It is important to note that while increased glucose concentration has been reported to increase RLS in the budding yeast, this high-glucose-induced lifespan extension appears to be due to increased osmotic stress (Kaeberlein et al. 2002). In contrast to RLS , high osmotic stress shortened CLS in S. cerevisiae (Murakami et al. 2008). Thus, the extension of S. pombe CLS by high glucose in EMM appears to be an unusual phenomenon that does not reflect conserved mechanisms in the biology of aging, arguing against the use of EMM medium in S. pombe aging assays.

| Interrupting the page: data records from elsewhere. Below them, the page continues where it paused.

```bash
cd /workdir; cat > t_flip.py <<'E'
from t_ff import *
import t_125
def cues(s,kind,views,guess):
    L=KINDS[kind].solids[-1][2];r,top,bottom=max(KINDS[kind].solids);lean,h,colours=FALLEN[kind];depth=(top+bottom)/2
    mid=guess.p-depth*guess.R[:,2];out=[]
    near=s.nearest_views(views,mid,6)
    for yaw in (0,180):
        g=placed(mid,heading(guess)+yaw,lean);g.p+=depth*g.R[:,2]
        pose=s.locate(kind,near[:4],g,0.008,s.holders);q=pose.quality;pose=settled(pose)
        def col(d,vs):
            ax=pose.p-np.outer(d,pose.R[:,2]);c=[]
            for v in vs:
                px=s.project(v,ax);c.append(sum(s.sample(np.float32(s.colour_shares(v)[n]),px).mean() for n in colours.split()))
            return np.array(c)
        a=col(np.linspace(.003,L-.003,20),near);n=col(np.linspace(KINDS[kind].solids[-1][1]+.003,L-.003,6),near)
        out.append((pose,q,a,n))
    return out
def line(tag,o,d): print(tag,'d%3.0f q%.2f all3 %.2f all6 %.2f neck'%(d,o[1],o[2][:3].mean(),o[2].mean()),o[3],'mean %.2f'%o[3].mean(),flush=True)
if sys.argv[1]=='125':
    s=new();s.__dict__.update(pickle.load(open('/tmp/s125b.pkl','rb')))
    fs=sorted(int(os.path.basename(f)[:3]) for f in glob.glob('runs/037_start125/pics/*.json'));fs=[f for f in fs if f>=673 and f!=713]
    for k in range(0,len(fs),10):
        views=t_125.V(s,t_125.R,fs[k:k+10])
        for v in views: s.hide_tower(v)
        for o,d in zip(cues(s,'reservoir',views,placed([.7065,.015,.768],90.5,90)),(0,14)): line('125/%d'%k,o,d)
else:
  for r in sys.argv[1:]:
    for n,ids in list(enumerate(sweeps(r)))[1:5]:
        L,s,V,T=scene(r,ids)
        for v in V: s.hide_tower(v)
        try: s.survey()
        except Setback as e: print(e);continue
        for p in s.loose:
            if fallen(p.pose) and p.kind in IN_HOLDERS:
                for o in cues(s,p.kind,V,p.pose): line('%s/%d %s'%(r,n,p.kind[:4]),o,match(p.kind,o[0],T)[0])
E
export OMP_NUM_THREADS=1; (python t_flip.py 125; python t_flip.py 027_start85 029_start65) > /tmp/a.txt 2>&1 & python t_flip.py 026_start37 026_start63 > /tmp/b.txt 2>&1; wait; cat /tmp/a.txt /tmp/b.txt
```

Synthetic Dextrose or SD medium proved to recapitulate the evolutionarily conserved features of lifespan shortening by overnutrition (high glucose levels) and lifespan extension by caloric restriction (low glucose levels). The standard 3% glucose medium did not artificially extend or shorten CLS by caloric restriction or overnutrition. The overnutrition condition (5% glucose) had a median lifespan only 40% of the 3% normal condition and a lower glucose concentrations of 0.3 and 0.1% showed the same long lifespans that were more than twice as long as the standard condition (Fig. 13.6a) (Chen and Runge 2009). Remarkably, the phenomenon of reaching a maximum lifespan as calories are further decreased is the same in rodents (Weindruch et al. 1986), so S. pombe grown in different SD media recapitulate the lifespan control seen in mammals. The longest-lived S. pombe from calorically restricted medium also showed increased resistance to heat and oxidative stress (Chen and Runge 2009), showing that the long-lived yeast showed the increased stress resistance seen in other long-lived organisms. Thus, the CLS in SD media was validated by evolutionary conservation of the response to overnutrition, caloric restriction and stress resistance of long-lived cells.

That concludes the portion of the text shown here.